The station manager for Radio Soleil is Hubert Mesidor, a young Salesian brother (wrongly reported in some media as a Salesian priest). As mentioned in the East Asia-Oceania blog on 1/16/10 (http://say.sdb.org/blogs/eao), I was with Hubert some months ago in Quito and jokingly called him a “delinquent” when, after my mentioning that through use of free software I had saved the Congregation thousands, he shot back immediately that so had he -- with another kind of “free” software!! Now he is welcome to any kind of software he can lay his hands on, as far as I am concerned. I am just grateful that he is alive. Radio Soleil has played a crucial role in Haiti, as witnessed by the fact that the Duvalier dictators closed it down several times. “Baby Doc” went, in due course, while Radio Soleil survived.

Will Radio Soleil rise from the rubble? Certainly. It is estimated that some dozen crucial local radio stations were destroyed in the earthquake, but they have played and will need to be reconstructed to continue to play, a supportive role for Haiti’s suffering people. And quite possibly Salesian communications enterprises around the world are among those who will help come to the rescue? That’s a question, not a statement. Audiovisuales Don Bosco, Quito, had already played a role in conjunction with Radio and Télé Soleil prior to the earthquake in raising awareness in Haiti; possibly they are looking at what they can do now.

A prominent Salesian friend also died in the earthquake. Zilda Arns, founder of Pastoral da Criança in Brazil and champion of children’s rights, was on a brief mission in Haiti at the time of the earthquake and did not survive, as has been widely reported. She was the opening speaker at the Chiang Mai SIGNIS Conference last year.
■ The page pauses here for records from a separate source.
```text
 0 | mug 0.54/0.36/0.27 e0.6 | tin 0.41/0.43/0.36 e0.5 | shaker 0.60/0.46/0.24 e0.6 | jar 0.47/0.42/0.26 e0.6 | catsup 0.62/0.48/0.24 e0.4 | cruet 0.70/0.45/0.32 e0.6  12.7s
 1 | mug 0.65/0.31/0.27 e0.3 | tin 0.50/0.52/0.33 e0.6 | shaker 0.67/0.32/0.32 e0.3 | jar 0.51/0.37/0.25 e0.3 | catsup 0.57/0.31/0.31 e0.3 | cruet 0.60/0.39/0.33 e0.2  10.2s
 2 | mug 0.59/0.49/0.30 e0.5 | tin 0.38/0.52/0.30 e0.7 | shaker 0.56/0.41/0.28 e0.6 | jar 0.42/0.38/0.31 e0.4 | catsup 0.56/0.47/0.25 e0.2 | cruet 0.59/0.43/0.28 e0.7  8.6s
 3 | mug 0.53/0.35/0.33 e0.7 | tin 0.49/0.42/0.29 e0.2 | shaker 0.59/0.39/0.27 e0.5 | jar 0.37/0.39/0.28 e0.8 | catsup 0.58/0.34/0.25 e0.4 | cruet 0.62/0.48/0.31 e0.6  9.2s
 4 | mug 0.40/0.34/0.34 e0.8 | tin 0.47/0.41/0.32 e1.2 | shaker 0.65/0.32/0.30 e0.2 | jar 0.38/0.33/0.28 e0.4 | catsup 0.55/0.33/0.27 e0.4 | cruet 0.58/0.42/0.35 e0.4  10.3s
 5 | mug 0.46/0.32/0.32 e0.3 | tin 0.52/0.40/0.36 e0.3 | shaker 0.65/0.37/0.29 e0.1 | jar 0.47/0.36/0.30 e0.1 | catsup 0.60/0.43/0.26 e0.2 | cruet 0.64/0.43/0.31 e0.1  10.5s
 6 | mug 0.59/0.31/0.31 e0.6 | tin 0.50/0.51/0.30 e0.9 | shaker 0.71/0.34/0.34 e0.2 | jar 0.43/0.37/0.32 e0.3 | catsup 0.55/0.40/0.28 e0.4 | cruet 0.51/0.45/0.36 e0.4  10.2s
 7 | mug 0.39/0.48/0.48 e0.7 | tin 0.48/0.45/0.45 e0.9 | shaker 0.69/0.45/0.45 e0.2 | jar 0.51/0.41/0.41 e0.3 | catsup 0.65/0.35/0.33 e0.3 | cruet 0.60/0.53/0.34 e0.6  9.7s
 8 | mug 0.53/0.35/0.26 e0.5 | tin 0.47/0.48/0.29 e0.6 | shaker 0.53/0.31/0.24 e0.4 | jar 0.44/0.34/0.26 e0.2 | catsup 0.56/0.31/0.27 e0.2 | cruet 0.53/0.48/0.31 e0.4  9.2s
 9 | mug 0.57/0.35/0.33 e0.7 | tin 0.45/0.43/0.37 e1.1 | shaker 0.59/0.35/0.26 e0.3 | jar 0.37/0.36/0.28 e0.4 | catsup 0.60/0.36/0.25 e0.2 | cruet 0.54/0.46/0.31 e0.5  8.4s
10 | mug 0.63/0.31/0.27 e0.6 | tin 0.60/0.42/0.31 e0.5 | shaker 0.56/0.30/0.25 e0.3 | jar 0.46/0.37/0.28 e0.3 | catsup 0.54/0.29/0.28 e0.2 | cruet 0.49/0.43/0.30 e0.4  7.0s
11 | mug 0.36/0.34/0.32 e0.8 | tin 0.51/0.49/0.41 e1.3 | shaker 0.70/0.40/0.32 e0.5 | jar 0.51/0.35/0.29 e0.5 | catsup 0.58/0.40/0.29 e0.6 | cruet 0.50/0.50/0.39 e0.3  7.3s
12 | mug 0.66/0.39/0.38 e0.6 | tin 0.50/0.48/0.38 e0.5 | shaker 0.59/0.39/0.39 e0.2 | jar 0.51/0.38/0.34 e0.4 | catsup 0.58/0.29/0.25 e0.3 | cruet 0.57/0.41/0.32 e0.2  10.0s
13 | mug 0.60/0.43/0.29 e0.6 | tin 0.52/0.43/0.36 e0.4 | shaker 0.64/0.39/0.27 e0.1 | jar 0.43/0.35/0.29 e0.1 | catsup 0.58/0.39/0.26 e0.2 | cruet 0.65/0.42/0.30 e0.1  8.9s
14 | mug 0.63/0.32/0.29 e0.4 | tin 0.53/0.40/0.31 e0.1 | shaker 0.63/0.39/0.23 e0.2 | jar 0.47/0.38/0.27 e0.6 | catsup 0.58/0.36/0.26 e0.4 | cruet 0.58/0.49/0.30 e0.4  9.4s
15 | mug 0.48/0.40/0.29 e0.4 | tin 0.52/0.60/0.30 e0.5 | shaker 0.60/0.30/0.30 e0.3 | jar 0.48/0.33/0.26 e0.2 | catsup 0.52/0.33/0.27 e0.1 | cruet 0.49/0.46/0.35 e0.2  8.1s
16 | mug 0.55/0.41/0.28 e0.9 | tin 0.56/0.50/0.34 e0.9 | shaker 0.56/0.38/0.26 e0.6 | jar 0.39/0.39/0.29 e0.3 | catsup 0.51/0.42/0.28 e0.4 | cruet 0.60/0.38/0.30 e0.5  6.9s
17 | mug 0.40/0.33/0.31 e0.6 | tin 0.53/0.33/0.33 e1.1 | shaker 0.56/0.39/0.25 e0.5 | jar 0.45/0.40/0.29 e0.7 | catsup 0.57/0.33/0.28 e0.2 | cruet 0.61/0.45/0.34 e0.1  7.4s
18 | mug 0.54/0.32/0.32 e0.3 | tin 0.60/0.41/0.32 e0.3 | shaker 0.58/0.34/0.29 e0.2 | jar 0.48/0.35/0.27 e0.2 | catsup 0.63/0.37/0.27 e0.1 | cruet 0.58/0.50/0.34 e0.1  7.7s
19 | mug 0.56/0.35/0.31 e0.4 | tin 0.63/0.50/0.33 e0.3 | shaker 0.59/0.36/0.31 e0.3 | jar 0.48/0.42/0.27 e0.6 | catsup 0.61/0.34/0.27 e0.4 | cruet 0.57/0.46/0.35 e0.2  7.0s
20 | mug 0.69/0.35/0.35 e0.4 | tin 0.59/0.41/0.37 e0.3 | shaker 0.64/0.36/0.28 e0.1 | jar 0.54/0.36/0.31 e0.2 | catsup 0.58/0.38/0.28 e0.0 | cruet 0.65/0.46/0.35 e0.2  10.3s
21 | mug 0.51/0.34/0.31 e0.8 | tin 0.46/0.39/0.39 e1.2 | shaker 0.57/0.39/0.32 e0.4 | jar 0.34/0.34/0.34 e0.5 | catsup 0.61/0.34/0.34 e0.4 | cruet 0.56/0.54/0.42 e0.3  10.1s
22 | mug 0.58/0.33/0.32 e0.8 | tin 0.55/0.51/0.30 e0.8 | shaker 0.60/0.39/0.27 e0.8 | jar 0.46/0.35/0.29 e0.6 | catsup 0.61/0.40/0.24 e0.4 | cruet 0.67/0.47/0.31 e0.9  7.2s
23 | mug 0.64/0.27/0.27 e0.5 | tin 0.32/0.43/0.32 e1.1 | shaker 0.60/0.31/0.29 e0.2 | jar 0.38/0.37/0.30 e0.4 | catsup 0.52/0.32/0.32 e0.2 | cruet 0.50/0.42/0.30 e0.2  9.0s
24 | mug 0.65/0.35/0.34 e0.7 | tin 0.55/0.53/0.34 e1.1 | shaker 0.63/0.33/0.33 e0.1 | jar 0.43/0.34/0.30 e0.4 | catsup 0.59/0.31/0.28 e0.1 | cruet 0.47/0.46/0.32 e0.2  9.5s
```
Her loss will be sorely felt worldwide.

Tuesday, January 26, 2010

SLM in the Amazon

SLM in the Amazon

Back on August 14, I posted about the new batch of Salesian Lay Missioners that we commissioned. If you want to follow the adventures of Steve Widelski deep in the Amazon, read his blog at http://www.brazilupdateamazonriverman.blogspot.com/

Monday, January 25, 2010

Collaboration, Contributions, Status of Salesian Sisters

Collaboration, Contributions, Status of Salesian Sisters, Haitians in the U.S., Links to More Info

Collaboration

Hans-Jürgen Dörrich from Jugend Dritte Welt (JDW) in Bonn left New Rochelle on Sunday evening, returning to Bonn on Monday morning, Jan. 25. The staff of Salesian Missions and the province leadership in N.R. are most grateful for his presence and assistance in the first 12 days of dealing with the Haiti emergency.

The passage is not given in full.